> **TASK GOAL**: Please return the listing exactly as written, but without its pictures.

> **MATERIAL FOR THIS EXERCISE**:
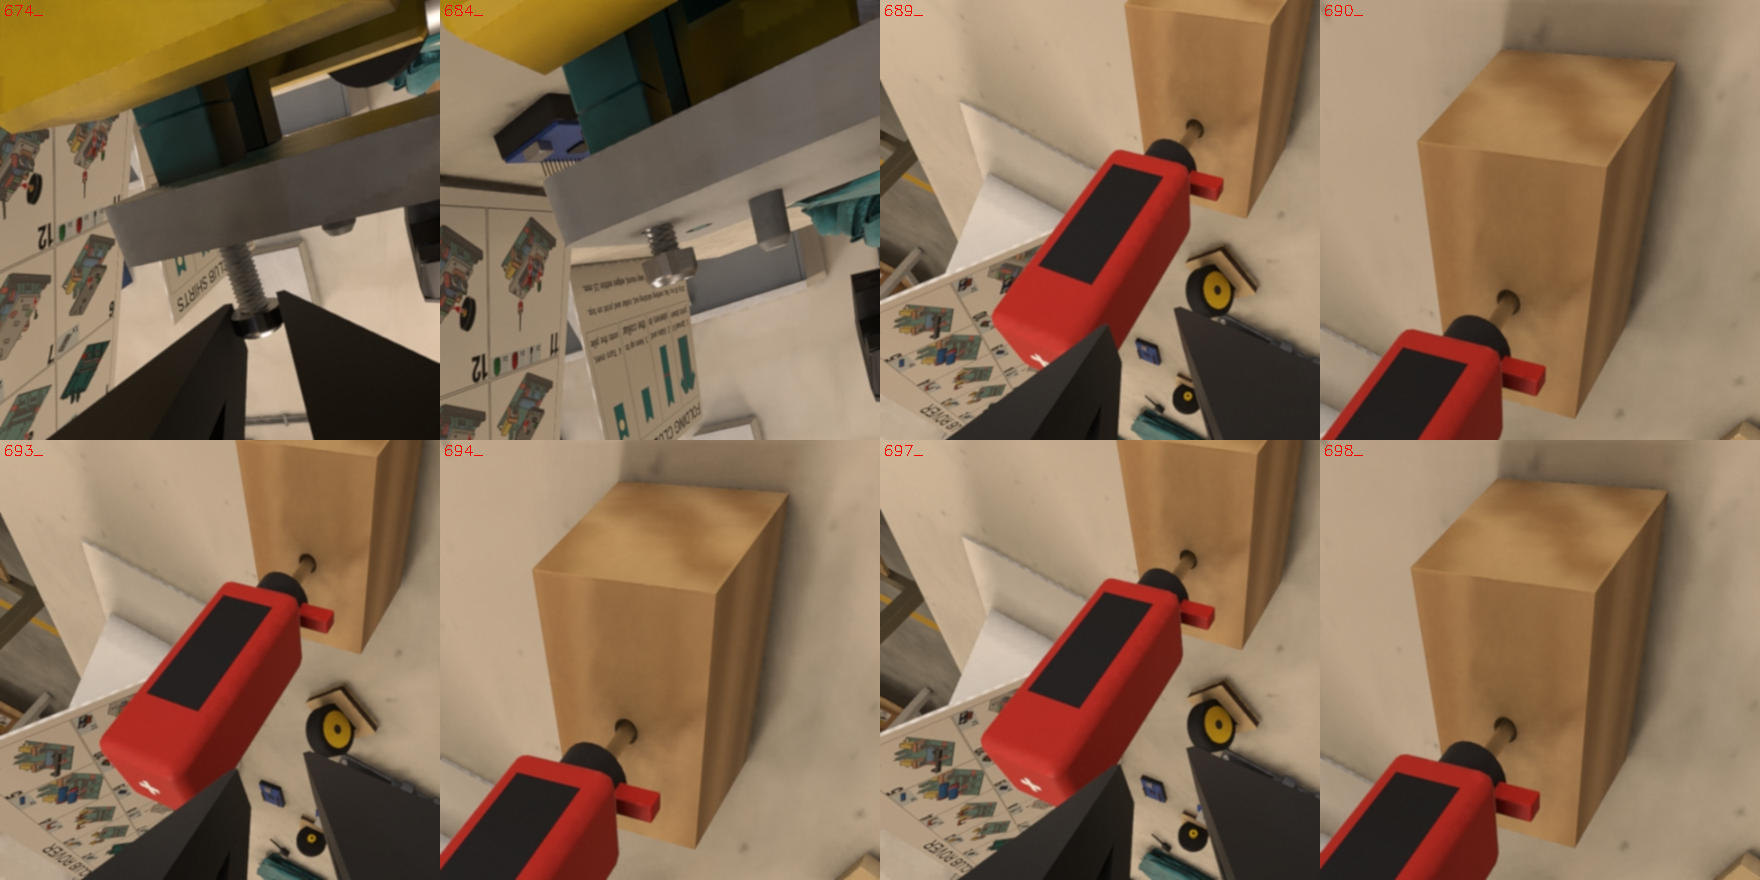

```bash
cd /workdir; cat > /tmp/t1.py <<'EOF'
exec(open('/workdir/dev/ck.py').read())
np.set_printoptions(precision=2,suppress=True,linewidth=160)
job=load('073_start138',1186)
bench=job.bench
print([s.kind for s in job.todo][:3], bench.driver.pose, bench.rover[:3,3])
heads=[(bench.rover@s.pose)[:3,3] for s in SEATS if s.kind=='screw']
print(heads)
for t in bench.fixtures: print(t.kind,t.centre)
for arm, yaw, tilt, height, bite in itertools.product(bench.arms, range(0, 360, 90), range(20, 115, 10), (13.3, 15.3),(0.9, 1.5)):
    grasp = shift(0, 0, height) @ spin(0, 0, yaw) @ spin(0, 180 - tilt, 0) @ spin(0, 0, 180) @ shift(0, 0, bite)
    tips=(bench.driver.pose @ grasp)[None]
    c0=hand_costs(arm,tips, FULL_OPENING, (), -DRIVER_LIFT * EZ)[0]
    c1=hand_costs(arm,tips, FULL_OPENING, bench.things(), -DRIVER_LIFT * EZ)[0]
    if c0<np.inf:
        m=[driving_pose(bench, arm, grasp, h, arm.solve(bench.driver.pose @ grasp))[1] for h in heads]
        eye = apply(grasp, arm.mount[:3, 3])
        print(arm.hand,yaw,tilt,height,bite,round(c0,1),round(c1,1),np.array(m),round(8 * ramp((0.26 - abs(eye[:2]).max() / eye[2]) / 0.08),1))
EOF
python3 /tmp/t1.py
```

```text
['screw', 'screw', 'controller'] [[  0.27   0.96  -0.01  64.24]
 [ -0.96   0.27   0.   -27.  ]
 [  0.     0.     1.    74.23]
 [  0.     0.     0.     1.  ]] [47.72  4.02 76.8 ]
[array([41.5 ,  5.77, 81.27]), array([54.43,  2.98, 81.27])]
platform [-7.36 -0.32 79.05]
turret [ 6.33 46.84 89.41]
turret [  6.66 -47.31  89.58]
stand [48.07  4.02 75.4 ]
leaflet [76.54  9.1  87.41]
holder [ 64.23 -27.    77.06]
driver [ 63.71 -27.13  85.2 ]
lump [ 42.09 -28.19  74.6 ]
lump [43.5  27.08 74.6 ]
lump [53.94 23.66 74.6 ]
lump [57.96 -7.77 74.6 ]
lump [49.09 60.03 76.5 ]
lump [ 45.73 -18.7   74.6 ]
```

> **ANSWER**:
```bash
cd /workdir; cat > /tmp/t1.py <<'EOF'
exec(open('/workdir/dev/ck.py').read())
np.set_printoptions(precision=2,suppress=True,linewidth=160)
job=load('073_start138',1186)
bench=job.bench
print([s.kind for s in job.todo][:3], bench.driver.pose, bench.rover[:3,3])
heads=[(bench.rover@s.pose)[:3,3] for s in SEATS if s.kind=='screw']
print(heads)
for t in bench.fixtures: print(t.kind,t.centre)
for arm, yaw, tilt, height, bite in itertools.product(bench.arms, range(0, 360, 90), range(20, 115, 10), (13.3, 15.3),(0.9, 1.5)):
    grasp = shift(0, 0, height) @ spin(0, 0, yaw) @ spin(0, 180 - tilt, 0) @ spin(0, 0, 180) @ shift(0, 0, bite)
    tips=(bench.driver.pose @ grasp)[None]
    c0=hand_costs(arm,tips, FULL_OPENING, (), -DRIVER_LIFT * EZ)[0]
    c1=hand_costs(arm,tips, FULL_OPENING, bench.things(), -DRIVER_LIFT * EZ)[0]
    if c0<np.inf:
        m=[driving_pose(bench, arm, grasp, h, arm.solve(bench.driver.pose @ grasp))[1] for h in heads]
        eye = apply(grasp, arm.mount[:3, 3])
        print(arm.hand,yaw,tilt,height,bite,round(c0,1),round(c1,1),np.array(m),round(8 * ramp((0.26 - abs(eye[:2]).max() / eye[2]) / 0.08),1))
EOF
python3 /tmp/t1.py
```

```text
['screw', 'screw', 'controller'] [[  0.27   0.96  -0.01  64.24]
 [ -0.96   0.27   0.   -27.  ]
 [  0.     0.     1.    74.23]
 [  0.     0.     0.     1.  ]] [47.72  4.02 76.8 ]
[array([41.5 ,  5.77, 81.27]), array([54.43,  2.98, 81.27])]
platform [-7.36 -0.32 79.05]
turret [ 6.33 46.84 89.41]
turret [  6.66 -47.31  89.58]
stand [48.07  4.02 75.4 ]
leaflet [76.54  9.1  87.41]
holder [ 64.23 -27.    77.06]
driver [ 63.71 -27.13  85.2 ]
lump [ 42.09 -28.19  74.6 ]
lump [43.5  27.08 74.6 ]
lump [53.94 23.66 74.6 ]
lump [57.96 -7.77 74.6 ]
lump [49.09 60.03 76.5 ]
lump [ 45.73 -18.7   74.6 ]
```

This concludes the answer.